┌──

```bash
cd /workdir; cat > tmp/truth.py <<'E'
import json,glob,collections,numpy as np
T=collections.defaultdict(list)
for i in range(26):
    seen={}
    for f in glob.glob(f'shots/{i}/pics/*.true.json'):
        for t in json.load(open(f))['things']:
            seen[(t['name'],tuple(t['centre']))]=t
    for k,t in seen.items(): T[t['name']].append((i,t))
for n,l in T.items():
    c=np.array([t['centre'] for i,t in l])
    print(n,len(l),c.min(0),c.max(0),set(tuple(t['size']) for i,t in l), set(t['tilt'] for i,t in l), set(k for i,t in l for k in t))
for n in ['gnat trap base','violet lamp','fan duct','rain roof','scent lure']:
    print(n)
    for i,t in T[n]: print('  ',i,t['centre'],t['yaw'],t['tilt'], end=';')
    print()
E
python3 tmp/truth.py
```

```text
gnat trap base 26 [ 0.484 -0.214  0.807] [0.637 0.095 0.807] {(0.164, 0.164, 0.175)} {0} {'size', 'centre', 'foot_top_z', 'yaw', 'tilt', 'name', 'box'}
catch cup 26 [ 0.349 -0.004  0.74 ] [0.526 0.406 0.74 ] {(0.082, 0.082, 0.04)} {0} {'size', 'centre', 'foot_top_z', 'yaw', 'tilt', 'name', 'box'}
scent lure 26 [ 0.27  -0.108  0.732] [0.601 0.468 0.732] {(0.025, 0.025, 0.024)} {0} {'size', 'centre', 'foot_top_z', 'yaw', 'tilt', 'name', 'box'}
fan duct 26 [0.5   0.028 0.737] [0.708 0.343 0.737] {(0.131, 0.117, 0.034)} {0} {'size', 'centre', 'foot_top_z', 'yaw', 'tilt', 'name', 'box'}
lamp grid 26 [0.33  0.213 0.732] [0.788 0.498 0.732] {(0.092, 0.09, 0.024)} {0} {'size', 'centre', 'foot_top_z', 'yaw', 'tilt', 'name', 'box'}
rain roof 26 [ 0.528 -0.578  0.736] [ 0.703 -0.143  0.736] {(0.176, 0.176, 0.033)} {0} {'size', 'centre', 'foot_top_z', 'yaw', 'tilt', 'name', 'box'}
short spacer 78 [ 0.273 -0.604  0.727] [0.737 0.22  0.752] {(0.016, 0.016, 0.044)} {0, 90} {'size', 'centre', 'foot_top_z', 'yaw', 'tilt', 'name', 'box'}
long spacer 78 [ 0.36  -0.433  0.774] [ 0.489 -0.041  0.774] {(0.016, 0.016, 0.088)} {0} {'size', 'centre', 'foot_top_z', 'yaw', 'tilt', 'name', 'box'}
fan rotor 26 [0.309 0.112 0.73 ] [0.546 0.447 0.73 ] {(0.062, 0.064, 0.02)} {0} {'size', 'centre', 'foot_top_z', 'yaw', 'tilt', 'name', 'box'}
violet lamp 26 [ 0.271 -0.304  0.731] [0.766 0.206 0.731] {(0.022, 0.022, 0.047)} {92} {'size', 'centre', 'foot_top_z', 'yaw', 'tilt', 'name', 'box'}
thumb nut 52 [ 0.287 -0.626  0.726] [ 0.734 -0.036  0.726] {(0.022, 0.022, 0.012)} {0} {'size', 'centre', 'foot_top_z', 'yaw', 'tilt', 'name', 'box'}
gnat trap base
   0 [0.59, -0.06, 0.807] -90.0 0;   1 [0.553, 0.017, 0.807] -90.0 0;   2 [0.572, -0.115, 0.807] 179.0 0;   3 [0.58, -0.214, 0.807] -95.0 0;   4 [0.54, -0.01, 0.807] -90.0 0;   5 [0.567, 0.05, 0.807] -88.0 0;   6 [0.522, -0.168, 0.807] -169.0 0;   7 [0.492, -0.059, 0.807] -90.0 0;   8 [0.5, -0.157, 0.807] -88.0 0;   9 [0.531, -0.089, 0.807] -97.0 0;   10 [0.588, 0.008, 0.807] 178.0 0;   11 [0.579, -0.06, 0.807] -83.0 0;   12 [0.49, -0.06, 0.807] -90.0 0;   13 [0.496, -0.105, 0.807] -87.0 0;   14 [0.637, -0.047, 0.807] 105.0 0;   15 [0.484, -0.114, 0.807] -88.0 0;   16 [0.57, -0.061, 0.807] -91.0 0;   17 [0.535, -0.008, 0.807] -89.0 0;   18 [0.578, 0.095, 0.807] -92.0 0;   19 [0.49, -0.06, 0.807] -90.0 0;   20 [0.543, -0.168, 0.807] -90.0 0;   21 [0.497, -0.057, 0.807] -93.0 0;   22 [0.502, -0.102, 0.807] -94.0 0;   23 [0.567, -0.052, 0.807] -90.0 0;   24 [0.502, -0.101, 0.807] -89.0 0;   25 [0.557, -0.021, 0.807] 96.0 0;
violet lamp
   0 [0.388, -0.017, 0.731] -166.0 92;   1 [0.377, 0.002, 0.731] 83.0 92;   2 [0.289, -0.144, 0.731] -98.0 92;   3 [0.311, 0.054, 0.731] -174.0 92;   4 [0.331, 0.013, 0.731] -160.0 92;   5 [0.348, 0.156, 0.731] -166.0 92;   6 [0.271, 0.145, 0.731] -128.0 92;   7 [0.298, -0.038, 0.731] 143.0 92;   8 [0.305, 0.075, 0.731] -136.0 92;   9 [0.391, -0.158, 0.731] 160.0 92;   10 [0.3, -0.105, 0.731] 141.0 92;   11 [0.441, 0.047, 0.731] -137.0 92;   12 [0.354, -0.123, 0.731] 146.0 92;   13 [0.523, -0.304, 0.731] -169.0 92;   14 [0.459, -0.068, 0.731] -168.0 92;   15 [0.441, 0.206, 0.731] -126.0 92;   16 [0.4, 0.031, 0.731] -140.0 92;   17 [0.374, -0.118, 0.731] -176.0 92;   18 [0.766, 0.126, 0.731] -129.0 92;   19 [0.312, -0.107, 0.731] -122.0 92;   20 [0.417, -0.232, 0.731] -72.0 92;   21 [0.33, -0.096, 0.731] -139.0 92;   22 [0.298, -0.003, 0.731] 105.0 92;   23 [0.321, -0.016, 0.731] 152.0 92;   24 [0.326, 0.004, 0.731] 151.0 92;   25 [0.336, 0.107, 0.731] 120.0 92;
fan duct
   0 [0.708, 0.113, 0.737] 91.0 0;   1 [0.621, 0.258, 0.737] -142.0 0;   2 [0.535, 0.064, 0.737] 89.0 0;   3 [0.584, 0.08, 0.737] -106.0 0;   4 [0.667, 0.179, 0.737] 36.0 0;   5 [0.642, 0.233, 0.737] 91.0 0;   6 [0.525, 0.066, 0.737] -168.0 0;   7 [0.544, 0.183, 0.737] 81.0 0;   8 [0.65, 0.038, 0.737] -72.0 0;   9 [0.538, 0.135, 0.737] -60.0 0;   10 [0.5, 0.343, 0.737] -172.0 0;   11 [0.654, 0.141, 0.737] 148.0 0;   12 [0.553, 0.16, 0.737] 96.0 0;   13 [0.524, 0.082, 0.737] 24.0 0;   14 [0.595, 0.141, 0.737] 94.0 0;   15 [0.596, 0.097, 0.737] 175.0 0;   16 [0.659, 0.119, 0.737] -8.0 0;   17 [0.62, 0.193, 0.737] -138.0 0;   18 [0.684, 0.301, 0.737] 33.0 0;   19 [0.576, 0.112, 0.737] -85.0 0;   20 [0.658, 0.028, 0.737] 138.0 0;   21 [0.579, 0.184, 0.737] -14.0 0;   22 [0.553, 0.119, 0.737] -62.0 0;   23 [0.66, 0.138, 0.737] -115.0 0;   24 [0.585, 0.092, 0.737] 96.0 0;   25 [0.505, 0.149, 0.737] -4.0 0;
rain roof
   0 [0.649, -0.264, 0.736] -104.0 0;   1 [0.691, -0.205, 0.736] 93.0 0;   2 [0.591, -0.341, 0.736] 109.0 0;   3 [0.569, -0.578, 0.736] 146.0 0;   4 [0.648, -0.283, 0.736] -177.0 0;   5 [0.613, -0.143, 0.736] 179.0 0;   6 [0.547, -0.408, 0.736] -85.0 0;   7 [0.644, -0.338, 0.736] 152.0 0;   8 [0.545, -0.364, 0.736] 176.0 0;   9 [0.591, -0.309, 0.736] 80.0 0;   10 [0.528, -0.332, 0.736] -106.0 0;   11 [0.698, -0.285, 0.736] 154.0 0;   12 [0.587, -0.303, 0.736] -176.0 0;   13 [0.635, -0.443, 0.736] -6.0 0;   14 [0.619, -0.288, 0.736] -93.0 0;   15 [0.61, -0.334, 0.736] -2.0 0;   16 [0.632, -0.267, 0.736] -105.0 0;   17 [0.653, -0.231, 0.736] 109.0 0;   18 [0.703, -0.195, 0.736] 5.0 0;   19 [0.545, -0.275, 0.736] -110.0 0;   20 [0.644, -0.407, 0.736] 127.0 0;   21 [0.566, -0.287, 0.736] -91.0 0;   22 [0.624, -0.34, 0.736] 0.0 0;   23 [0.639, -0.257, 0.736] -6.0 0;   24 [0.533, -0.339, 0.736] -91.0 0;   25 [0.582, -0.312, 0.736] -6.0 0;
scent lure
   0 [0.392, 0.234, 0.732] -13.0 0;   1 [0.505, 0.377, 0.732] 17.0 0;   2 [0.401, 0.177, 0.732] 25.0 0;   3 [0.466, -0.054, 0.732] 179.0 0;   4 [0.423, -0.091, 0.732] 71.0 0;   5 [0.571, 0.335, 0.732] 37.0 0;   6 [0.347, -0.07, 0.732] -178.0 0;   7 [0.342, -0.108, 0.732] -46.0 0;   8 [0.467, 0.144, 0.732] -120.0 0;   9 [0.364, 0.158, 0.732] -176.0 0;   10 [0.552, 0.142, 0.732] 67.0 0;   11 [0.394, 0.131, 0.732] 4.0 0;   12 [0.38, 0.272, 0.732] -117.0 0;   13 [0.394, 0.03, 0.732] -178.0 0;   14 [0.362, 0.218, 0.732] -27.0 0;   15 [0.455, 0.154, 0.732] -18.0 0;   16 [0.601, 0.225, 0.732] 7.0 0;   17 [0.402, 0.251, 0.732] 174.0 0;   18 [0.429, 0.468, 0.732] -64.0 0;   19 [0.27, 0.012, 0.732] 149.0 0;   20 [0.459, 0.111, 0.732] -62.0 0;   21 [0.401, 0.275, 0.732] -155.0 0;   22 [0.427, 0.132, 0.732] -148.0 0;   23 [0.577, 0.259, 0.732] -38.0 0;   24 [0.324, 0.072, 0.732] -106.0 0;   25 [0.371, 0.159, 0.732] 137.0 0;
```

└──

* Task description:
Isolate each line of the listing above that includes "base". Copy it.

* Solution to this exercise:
for n in ['gnat trap base','violet lamp','fan duct','rain roof','scent lure']:
gnat trap base 26 [ 0.484 -0.214  0.807] [0.637 0.095 0.807] {(0.164, 0.164, 0.175)} {0} {'size', 'centre', 'foot_top_z', 'yaw', 'tilt', 'name', 'box'}
gnat trap base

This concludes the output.